The Ontario Urban Forest Council certainly hopes so and is working with the Ministry of Culture to widen the Ontario Heritage Act so that botanical specimens can be protected, a move that would clarify what Toronto’s new tree bylaw fails to spell out.

Passed last September, the city bylaw protects private property trees measuring 30 centimetres in diameter at 1.4 metres above ground level. To cut down such a tree, you need a permit from the city’s urban forestry services unless it’s dead, terminally diseased or hazardous.

Still, the bylaw neglects the specific preservation of heritage trees. “There are so many infill housing developments, and the city doesn’t have enough staff to monitor it all,” says Jack Radecki, executive director of the Ontario Urban Forest Council (OUFC). “It’s important to identify heritage trees in Toronto so there is a record of them.”

OUFC members pushing for the provincial amendment are compiling criteria in order to develop a registry for unusual species, trees that have reached a great age or are culturally or historically meaningful. Radecki says his group knows that communities have particular attachments to certain trees, and hopes to create an inventory of these. The OUFC is recommending clearer definitions of “heritage trees” in amendments to the Ontario Heritage Act currently being debated by the province.

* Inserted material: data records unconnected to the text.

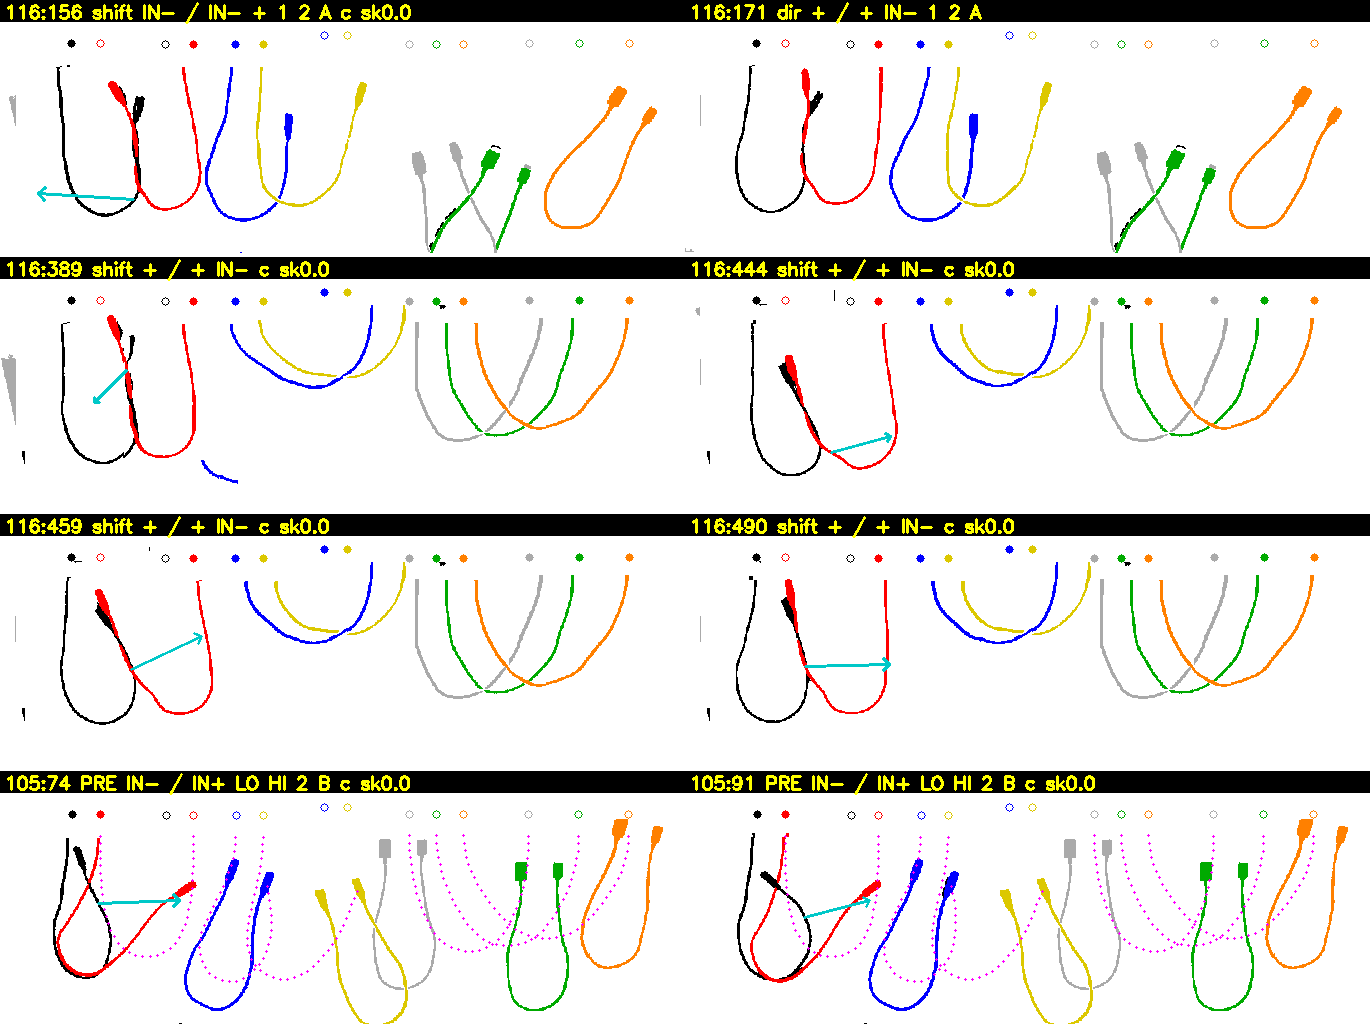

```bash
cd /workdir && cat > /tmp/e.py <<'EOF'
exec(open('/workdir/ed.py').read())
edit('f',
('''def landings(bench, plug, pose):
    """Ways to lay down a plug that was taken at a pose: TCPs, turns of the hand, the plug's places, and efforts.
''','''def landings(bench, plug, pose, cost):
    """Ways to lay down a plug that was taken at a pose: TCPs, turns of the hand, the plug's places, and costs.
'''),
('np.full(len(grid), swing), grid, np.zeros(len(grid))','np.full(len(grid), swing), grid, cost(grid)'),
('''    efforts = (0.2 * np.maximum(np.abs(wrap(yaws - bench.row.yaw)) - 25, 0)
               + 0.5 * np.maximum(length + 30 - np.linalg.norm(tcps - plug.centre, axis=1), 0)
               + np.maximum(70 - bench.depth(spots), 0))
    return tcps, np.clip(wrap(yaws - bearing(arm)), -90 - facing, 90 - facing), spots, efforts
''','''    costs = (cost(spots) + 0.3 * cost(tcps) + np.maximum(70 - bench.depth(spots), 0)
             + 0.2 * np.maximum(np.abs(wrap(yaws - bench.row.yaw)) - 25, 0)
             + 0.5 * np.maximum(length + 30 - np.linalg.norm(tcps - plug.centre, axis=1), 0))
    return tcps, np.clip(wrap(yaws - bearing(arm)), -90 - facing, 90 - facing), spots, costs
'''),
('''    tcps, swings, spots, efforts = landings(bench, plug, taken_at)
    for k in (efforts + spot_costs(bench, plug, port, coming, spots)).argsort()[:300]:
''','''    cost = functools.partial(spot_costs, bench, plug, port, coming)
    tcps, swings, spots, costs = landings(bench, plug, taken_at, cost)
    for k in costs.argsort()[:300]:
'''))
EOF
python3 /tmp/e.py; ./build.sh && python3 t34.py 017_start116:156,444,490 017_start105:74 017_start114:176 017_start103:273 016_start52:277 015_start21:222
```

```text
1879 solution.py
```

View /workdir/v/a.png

But the province says it’s the municipality’s job to designate. “A municipality is given the right through the act to designate properties as historical, such as a tree,” says Ministry of Culture spokesperson Lisa Robart.

“Then it can pass a bylaw to protect it. The OUFC is trying to make definitions of ‘properties’ clearer, but we’re saying we want municipalities deciding what constitutes a heritage property.”

Under the current Ontario Heritage Act, trees that happen to be on a heritage property don’t necessarily get a historical designation. According to the ministry’s Web site, there are six trees listed in the Ontario Heritage Properties Database.

Among the 7,000 heritage sites in Toronto, only a few trees located on them are listed under the act (see related article above).

“We don’t have very many situations where trees are designated,” says city preservation officer Brian Gallaugher. “But in the few cases we have, it’s always in association with a building.”

In 2002, the Friends of the Don East performed a “trees count” in Cabbagetown, Riverdale, Leaside and East York. The study identified 83 potential heritage trees and found regionally rare trees – two very large white oaks and two honey locusts.

Trees can be rare in a community either because they seldom occur in native forests or they’re not commonly used as landscape trees. The study notes that the maturity of many trees, while contributing to neighbourhood aesthetics, real estate values and relief during heat waves, means that many parts of Toronto will soon face potentially significant tree loss.

Councillor Joe Pantalone, the city’s tree advocate, says people ought to think of heritage trees as heritage properties. “When you go into Queen’s Park and say to somebody that we have to protect the forest, they won’t get it. It’s nice to have a forest in Algonquin Park, but it doesn’t do us much good in the city. But if people start screaming for it, officials will listen.”

In the meantime, the OUFC is proceeding with its criteria discussion. “These are the oldest living organisms,” says Barbara Heidenreich of the Ontario Heritage Foundation, which is working with the OUFC. “Too many of them have been cut down, and we must do something as a province.”